April 6, 1962 – Surgeon’s notes: Composite graft from left eyebrow into the left upper eyelid, transplanting hair of the eyebrow as lashes of upper eyelid.

I awake. I am blind. My head is bandaged. I am anxious and afraid; no one is here. Then I am floating near the ceiling. I look down and see my body, head wrapped in gauze and tape, lying in the hospital bed. Intravenous tubing runs from a pole next to the bed into my arm. I watch the liquid drip into my veins. I hear the hiss of the oxygen tank next to the bed. I see the bed table nearby. I see the waist-high counter along the wall, with trays and medical instruments atop it. I float there for what seems a long time, watching, absorbing the scene, trying to comprehend how I can be in the bed and at the ceiling at the same time.

A nurse walks in and I am back in my body, lying on the bed, as she explains she has come to check the dressings on my face.

At midlife, I was struck by the realization that whenever I thought of myself, I did not see my face. There was only an essence, like that disembodied self floating at the ceiling, a bright being without shape or form. Body-less. As if, because I had to give over my body to nurses and doctors and hospitals as a child — a body that I believed, at my deepest level, was disfigured and useless— it was safer and more accurate to see myself as essence, just personality. 

In time, I began to see my faces — separate and many. There is the young ravaged face that others saw; the unmolested five-year-old face that exists only in a black-and-white photo that hangs on my wall; the face people tell me today they see as beautiful, though I still don’t believe them. My long limbs became visible to me; my thin awkward frame with its patchwork of skin grafts on my stomach, chest, legs, transformed into a physical house I could inhabit. But still, the essence face is the only one that allows me to move through the world.  

When I was young, people often asked about my face. Especially kids, who were often unkind or unthinking. As I grew older, I developed a standard response. Adults seem to know better than to ask, “What happened to your face?” And in fact, over time I rarely thought of my face and how I looked to others. I can’t remember a friend or even a new acquaintance in recent years who has asked about my face. Eventually, somehow the question comes up and I explain. And usually the friend will say, “I don’t even notice it.”

But when I was in my late thirties, I was invited to read to a class of second-graders at an elementary school in Santa Barbara. I was about halfway through the picture book when a kid sitting in the front raised his hand. 

“Yes?” I said.

“You look like a witch!” he said. 

My stomach clenched. 

“Your eye, it looks like a witch.” 

The other kids laughed. In a flash I was at St. Joe’s again. I felt like crawling under the chair. But instead I smiled and explained what had happened to me, adding a lesson about always looking both ways before crossing a street. I read the rest of the book and escaped as fast as I could. I hadn’t felt that stab of pain and shame in a long time.
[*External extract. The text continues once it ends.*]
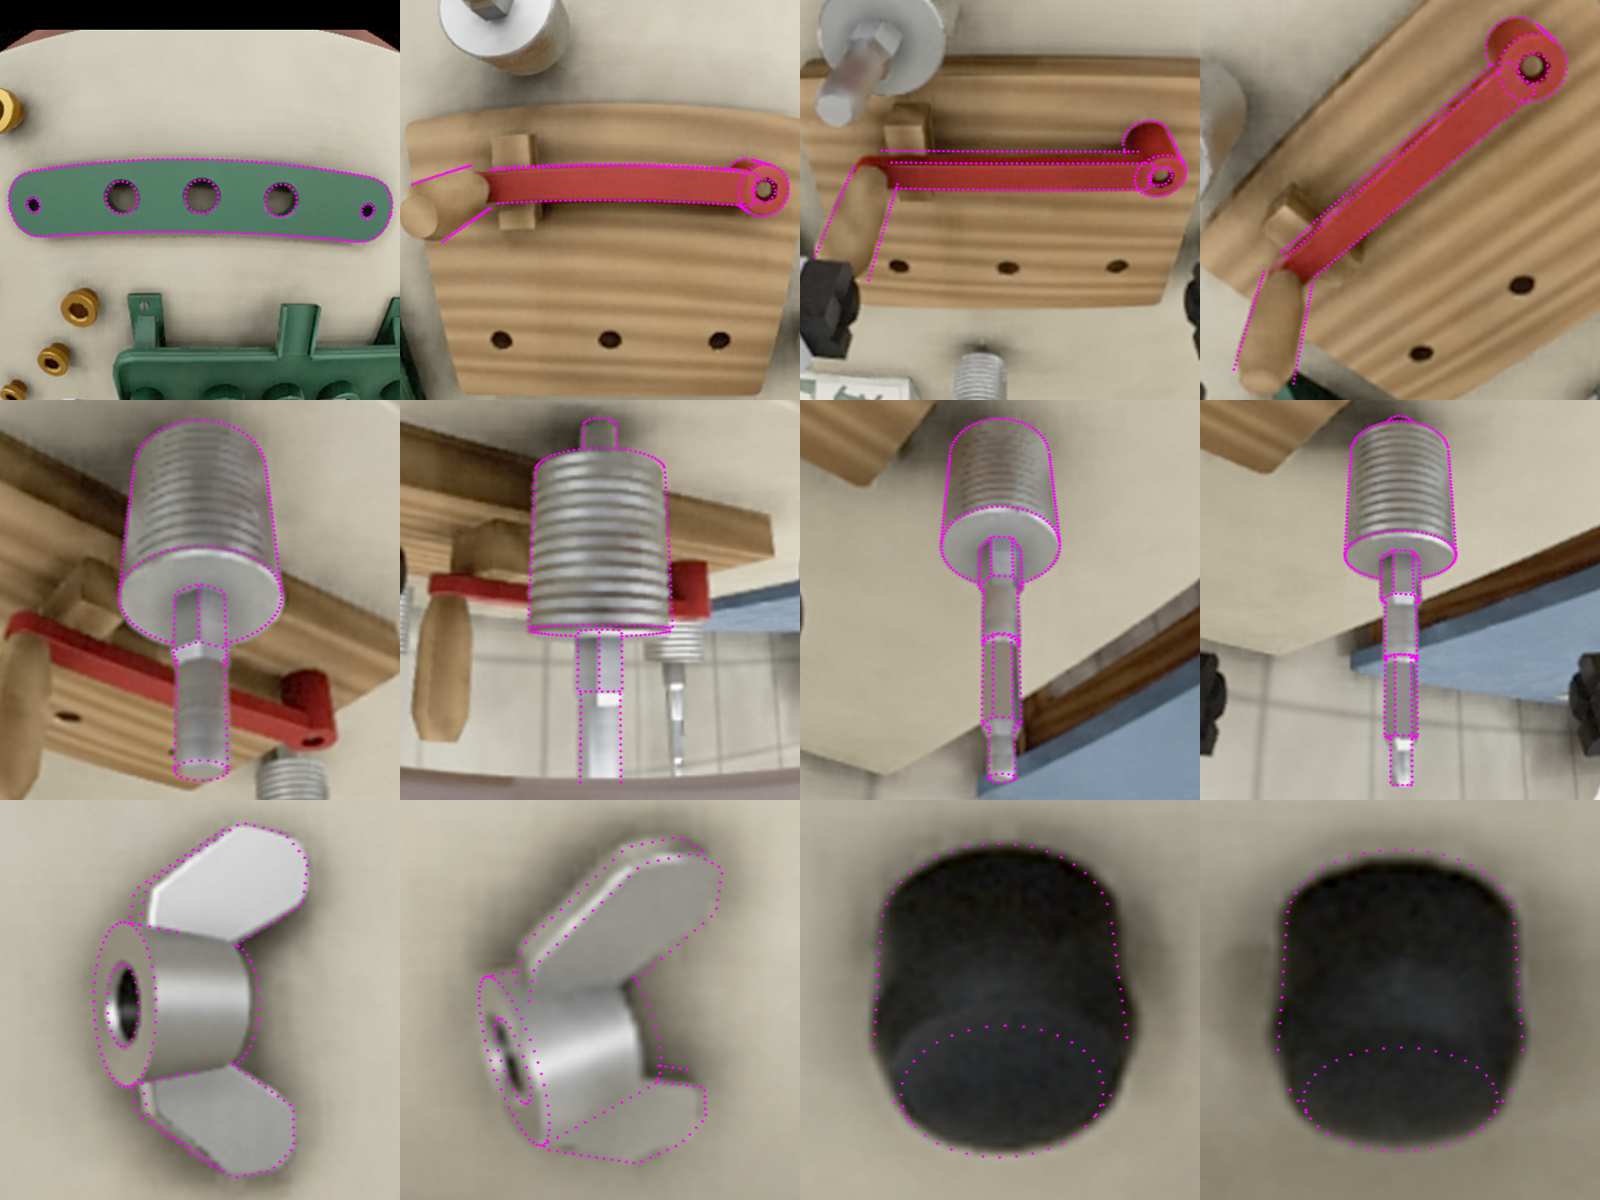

A week later, I got a packet in the mail. It contained letters of apology from the whole class, including a note from the teacher saying how embarrassed and sorry she was for the rudeness of the boy. I threw them all in the trash. 

I asked earlier, how is the self created? Certainly the physical is a major part of how we become who we are. Our sense of self is closely tied to the image we see, or imagine we see, in a mirror. The face is the first thing people look at. How people respond to our faces is internalized from our earliest childhood.

Since my face had been rejected by almost everyone I encountered from the time I was five, I believed my face—and my scarred body—were worthless. I began to live in my head, without consciousness of my body. I slouched; I hid behind oversized clothing. In high school I let my long hair fall to hide my face. I moved into that essence person whom my family loved, if no one else seemed to. I did not have a single friend until fourth grade, when a little girl named Debbie Deyman moved to Muskegon from Tennessee and started school at St. Joe’s. Debbie was new, and I was scarred. We became fast friends. I loved her mom, who had a lilting Tennessee accent, and throughout that year and next we often slept over at each other’s houses, and clung to each other during school. My scars didn’t seem to matter to Debbie, and she gave me the hope that maybe I could have other friends. Gradually over the years I made my way out of my shell.

Away from St. Joe’s, I found acceptance among new friends in junior high and high school, and college gave me the opportunity to be the person I desperately wanted to be. It was safe, finally, to reveal myself to others, to explore new interests and forge a path toward a career in journalism, where, ironically, I found safety in interviewing and writing about others, turning attention away from myself, even while getting the immense satisfaction of seeing my name in small type at the top of a news story. 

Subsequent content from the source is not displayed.